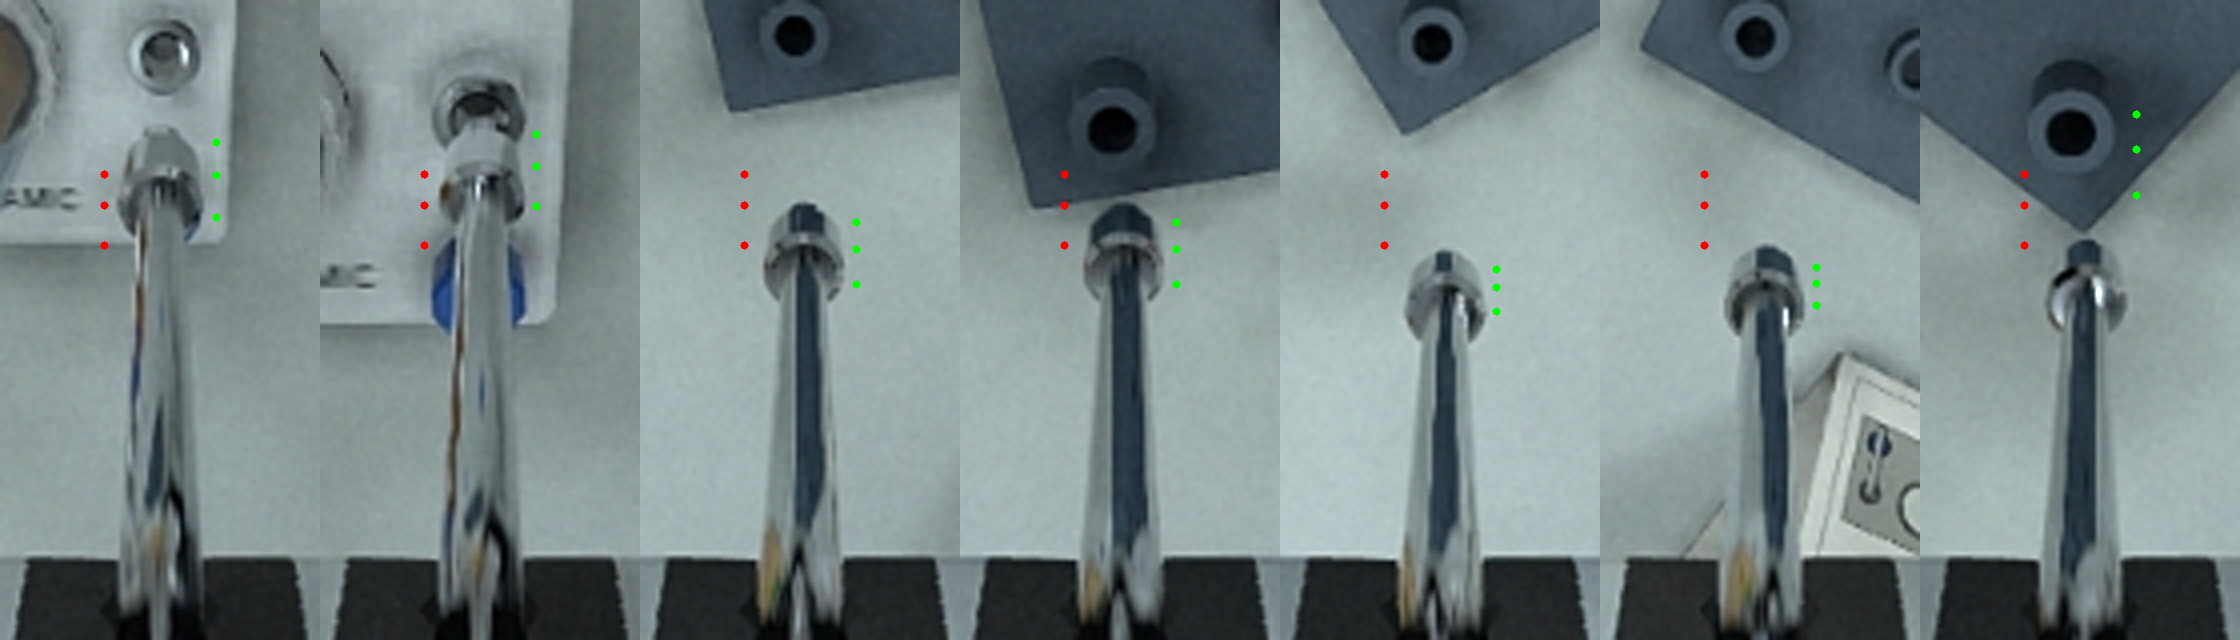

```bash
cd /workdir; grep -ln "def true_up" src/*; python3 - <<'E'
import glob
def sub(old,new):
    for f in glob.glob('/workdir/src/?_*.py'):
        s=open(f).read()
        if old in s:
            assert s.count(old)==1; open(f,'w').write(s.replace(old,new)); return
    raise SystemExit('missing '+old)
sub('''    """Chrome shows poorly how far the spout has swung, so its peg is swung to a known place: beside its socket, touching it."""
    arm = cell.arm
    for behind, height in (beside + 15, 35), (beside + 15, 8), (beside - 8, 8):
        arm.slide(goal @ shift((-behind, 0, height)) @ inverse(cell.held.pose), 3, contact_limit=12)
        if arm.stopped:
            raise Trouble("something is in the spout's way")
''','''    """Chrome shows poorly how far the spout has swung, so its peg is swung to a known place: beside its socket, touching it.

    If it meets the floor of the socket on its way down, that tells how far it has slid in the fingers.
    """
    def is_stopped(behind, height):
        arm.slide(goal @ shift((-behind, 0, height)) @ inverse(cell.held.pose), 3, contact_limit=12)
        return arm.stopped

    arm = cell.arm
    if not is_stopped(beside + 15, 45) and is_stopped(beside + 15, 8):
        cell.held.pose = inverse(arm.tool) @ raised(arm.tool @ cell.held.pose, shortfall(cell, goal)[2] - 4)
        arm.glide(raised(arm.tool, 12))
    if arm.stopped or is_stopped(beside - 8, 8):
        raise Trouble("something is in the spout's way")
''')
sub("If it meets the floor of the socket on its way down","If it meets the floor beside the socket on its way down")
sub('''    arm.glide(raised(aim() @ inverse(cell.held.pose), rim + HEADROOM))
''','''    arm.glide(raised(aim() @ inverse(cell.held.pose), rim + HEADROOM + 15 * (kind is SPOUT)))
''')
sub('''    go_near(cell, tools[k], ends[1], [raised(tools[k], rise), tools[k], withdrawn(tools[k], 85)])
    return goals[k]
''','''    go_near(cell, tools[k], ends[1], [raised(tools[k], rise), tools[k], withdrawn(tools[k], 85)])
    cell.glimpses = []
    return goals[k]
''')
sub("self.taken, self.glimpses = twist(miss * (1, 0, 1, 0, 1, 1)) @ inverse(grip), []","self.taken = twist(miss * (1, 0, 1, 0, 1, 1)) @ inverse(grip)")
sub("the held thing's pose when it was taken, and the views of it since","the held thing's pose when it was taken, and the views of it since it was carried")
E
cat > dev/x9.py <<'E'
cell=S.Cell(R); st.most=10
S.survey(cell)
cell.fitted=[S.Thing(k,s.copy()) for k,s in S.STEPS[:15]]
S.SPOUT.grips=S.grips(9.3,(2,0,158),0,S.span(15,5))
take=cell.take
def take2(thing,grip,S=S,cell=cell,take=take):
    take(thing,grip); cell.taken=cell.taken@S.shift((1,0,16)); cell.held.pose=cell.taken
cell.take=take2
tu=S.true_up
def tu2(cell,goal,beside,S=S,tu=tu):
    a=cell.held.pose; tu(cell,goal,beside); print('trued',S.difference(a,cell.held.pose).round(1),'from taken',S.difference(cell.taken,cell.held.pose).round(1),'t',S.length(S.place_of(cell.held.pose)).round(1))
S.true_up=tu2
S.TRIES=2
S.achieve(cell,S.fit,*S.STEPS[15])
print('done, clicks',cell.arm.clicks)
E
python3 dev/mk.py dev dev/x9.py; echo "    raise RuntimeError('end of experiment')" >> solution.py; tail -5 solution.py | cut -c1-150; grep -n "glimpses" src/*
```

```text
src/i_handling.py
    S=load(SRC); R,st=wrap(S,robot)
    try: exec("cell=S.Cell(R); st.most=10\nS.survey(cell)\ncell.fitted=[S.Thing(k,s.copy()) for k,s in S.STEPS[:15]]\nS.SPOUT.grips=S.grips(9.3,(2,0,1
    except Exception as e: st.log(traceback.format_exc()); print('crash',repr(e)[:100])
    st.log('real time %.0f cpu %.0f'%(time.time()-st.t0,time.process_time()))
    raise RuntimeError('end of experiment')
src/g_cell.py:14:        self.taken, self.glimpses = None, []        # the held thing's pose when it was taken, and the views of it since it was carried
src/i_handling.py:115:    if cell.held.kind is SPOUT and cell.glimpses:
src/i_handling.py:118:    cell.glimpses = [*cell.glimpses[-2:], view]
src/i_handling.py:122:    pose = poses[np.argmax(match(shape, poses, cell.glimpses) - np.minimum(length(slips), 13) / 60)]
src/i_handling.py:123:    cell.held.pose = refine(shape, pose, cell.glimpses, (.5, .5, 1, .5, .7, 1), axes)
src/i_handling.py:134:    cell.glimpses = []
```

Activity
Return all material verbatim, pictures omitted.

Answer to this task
```bash
cd /workdir; grep -ln "def true_up" src/*; python3 - <<'E'
import glob
def sub(old,new):
    for f in glob.glob('/workdir/src/?_*.py'):
        s=open(f).read()
        if old in s:
            assert s.count(old)==1; open(f,'w').write(s.replace(old,new)); return
    raise SystemExit('missing '+old)
sub('''    """Chrome shows poorly how far the spout has swung, so its peg is swung to a known place: beside its socket, touching it."""
    arm = cell.arm
    for behind, height in (beside + 15, 35), (beside + 15, 8), (beside - 8, 8):
        arm.slide(goal @ shift((-behind, 0, height)) @ inverse(cell.held.pose), 3, contact_limit=12)
        if arm.stopped:
            raise Trouble("something is in the spout's way")
''','''    """Chrome shows poorly how far the spout has swung, so its peg is swung to a known place: beside its socket, touching it.

    If it meets the floor of the socket on its way down, that tells how far it has slid in the fingers.
    """
    def is_stopped(behind, height):
        arm.slide(goal @ shift((-behind, 0, height)) @ inverse(cell.held.pose), 3, contact_limit=12)
        return arm.stopped

    arm = cell.arm
    if not is_stopped(beside + 15, 45) and is_stopped(beside + 15, 8):
        cell.held.pose = inverse(arm.tool) @ raised(arm.tool @ cell.held.pose, shortfall(cell, goal)[2] - 4)
        arm.glide(raised(arm.tool, 12))
    if arm.stopped or is_stopped(beside - 8, 8):
        raise Trouble("something is in the spout's way")
''')
sub("If it meets the floor of the socket on its way down","If it meets the floor beside the socket on its way down")
sub('''    arm.glide(raised(aim() @ inverse(cell.held.pose), rim + HEADROOM))
''','''    arm.glide(raised(aim() @ inverse(cell.held.pose), rim + HEADROOM + 15 * (kind is SPOUT)))
''')
sub('''    go_near(cell, tools[k], ends[1], [raised(tools[k], rise), tools[k], withdrawn(tools[k], 85)])
    return goals[k]
''','''    go_near(cell, tools[k], ends[1], [raised(tools[k], rise), tools[k], withdrawn(tools[k], 85)])
    cell.glimpses = []
    return goals[k]
''')
sub("self.taken, self.glimpses = twist(miss * (1, 0, 1, 0, 1, 1)) @ inverse(grip), []","self.taken = twist(miss * (1, 0, 1, 0, 1, 1)) @ inverse(grip)")
sub("the held thing's pose when it was taken, and the views of it since","the held thing's pose when it was taken, and the views of it since it was carried")
E
cat > dev/x9.py <<'E'
cell=S.Cell(R); st.most=10
S.survey(cell)
cell.fitted=[S.Thing(k,s.copy()) for k,s in S.STEPS[:15]]
S.SPOUT.grips=S.grips(9.3,(2,0,158),0,S.span(15,5))
take=cell.take
def take2(thing,grip,S=S,cell=cell,take=take):
    take(thing,grip); cell.taken=cell.taken@S.shift((1,0,16)); cell.held.pose=cell.taken
cell.take=take2
tu=S.true_up
def tu2(cell,goal,beside,S=S,tu=tu):
    a=cell.held.pose; tu(cell,goal,beside); print('trued',S.difference(a,cell.held.pose).round(1),'from taken',S.difference(cell.taken,cell.held.pose).round(1),'t',S.length(S.place_of(cell.held.pose)).round(1))
S.true_up=tu2
S.TRIES=2
S.achieve(cell,S.fit,*S.STEPS[15])
print('done, clicks',cell.arm.clicks)
E
python3 dev/mk.py dev dev/x9.py; echo "    raise RuntimeError('end of experiment')" >> solution.py; tail -5 solution.py | cut -c1-150; grep -n "glimpses" src/*
```

```text
src/i_handling.py
    S=load(SRC); R,st=wrap(S,robot)
    try: exec("cell=S.Cell(R); st.most=10\nS.survey(cell)\ncell.fitted=[S.Thing(k,s.copy()) for k,s in S.STEPS[:15]]\nS.SPOUT.grips=S.grips(9.3,(2,0,1
    except Exception as e: st.log(traceback.format_exc()); print('crash',repr(e)[:100])
    st.log('real time %.0f cpu %.0f'%(time.time()-st.t0,time.process_time()))
    raise RuntimeError('end of experiment')
src/g_cell.py:14:        self.taken, self.glimpses = None, []        # the held thing's pose when it was taken, and the views of it since it was carried
src/i_handling.py:115:    if cell.held.kind is SPOUT and cell.glimpses:
src/i_handling.py:118:    cell.glimpses = [*cell.glimpses[-2:], view]
src/i_handling.py:122:    pose = poses[np.argmax(match(shape, poses, cell.glimpses) - np.minimum(length(slips), 13) / 60)]
src/i_handling.py:123:    cell.held.pose = refine(shape, pose, cell.glimpses, (.5, .5, 1, .5, .7, 1), axes)
src/i_handling.py:134:    cell.glimpses = []
```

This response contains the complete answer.